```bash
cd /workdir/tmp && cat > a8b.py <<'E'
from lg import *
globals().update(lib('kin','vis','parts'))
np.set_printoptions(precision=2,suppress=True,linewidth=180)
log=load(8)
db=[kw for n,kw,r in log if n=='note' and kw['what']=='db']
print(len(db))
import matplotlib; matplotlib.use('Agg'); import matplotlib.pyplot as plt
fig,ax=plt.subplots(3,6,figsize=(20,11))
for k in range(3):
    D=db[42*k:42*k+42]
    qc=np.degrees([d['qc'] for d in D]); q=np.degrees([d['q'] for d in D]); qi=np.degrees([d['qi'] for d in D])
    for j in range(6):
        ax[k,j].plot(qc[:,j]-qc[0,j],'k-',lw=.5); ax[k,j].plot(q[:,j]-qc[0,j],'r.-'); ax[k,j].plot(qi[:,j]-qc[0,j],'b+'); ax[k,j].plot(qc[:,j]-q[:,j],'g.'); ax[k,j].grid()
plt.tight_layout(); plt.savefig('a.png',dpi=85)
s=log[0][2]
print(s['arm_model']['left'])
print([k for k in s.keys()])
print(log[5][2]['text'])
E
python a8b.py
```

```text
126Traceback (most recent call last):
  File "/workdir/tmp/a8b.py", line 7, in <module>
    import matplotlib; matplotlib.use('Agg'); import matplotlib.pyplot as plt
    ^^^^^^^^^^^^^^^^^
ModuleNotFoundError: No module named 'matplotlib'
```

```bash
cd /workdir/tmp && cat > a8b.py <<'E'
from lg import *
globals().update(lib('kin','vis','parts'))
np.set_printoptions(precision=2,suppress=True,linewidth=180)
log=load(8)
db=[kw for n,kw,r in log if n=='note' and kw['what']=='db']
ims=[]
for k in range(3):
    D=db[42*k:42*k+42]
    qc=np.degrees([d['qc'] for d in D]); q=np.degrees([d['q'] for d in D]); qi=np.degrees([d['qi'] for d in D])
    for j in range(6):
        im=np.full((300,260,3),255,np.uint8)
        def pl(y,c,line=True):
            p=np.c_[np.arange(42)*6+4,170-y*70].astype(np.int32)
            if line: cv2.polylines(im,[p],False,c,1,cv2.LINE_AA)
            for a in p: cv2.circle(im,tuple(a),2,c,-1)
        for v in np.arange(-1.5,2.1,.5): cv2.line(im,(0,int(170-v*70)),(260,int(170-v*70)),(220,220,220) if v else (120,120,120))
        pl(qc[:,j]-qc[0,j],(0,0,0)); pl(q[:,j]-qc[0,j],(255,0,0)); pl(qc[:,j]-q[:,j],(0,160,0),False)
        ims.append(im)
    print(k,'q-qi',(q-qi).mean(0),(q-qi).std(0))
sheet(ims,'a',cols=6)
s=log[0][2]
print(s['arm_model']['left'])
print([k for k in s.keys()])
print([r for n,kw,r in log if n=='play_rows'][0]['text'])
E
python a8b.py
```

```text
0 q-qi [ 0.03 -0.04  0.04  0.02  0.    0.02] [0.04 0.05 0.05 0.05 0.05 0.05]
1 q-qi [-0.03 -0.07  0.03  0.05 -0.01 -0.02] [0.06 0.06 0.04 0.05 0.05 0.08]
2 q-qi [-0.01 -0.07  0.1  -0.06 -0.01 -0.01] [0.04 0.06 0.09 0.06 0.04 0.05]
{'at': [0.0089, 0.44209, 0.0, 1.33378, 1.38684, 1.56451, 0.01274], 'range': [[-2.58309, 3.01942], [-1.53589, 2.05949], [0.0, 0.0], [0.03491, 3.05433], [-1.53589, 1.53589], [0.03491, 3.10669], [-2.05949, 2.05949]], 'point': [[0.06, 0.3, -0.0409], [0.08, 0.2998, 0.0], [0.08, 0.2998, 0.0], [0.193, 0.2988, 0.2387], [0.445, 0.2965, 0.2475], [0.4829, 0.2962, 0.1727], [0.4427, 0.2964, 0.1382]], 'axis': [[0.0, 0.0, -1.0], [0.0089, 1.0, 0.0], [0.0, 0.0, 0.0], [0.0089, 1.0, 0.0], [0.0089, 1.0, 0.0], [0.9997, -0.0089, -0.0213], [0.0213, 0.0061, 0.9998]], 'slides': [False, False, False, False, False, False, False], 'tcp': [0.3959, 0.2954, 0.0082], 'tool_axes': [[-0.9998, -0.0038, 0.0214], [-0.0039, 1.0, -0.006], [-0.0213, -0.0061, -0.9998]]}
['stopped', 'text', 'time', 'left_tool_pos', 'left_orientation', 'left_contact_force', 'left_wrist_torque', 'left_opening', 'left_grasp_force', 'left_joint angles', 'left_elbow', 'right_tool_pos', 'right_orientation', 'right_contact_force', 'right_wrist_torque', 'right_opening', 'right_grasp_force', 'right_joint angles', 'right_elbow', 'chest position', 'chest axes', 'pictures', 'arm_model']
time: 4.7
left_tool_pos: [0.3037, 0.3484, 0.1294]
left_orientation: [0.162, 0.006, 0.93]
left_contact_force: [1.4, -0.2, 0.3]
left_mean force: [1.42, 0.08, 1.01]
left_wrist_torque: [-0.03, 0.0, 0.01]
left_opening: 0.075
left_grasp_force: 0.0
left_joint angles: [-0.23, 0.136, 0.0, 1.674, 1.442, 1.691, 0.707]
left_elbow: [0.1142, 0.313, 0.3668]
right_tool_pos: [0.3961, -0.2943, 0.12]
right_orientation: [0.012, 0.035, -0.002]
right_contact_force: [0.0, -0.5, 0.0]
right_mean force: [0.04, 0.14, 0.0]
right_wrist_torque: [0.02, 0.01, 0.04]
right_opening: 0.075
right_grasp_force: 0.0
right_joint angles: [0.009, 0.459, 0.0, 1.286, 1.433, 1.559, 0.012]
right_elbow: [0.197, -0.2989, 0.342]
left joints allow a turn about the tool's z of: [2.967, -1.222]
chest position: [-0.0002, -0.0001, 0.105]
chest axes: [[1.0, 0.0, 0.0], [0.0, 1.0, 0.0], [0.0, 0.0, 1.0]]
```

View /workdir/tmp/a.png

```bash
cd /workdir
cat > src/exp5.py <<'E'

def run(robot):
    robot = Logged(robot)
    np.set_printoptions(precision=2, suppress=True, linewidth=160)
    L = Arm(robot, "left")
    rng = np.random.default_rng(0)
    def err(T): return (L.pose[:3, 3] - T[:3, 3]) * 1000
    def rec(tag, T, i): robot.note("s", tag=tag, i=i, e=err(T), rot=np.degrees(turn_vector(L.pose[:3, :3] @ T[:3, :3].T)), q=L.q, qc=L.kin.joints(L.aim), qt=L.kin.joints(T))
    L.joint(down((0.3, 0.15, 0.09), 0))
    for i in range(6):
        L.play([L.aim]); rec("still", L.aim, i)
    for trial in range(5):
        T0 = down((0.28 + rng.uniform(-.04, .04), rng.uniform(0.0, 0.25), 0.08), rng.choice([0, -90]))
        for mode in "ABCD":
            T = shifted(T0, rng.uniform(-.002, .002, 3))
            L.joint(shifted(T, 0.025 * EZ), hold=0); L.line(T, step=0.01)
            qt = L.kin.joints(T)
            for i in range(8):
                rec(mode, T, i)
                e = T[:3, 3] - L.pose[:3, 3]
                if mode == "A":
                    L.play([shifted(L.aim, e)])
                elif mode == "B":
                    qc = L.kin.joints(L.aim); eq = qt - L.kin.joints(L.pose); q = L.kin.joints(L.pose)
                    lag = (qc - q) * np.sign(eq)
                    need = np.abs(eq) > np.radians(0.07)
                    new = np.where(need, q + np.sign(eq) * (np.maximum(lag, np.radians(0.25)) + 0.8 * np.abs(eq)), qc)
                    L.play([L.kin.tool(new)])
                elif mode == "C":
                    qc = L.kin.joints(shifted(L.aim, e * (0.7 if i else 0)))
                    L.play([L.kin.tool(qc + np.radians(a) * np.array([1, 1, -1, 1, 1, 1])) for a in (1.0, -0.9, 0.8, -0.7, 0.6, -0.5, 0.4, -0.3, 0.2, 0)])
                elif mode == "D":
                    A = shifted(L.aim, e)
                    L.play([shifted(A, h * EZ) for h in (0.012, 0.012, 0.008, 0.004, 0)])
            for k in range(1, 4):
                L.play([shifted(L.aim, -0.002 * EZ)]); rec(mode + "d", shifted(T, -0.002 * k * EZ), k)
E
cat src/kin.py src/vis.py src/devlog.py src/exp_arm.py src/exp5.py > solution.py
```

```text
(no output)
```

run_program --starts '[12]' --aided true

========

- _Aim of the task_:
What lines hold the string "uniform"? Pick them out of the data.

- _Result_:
        T0 = down((0.28 + rng.uniform(-.04, .04), rng.uniform(0.0, 0.25), 0.08), rng.choice([0, -90]))
            T = shifted(T0, rng.uniform(-.002, .002, 3))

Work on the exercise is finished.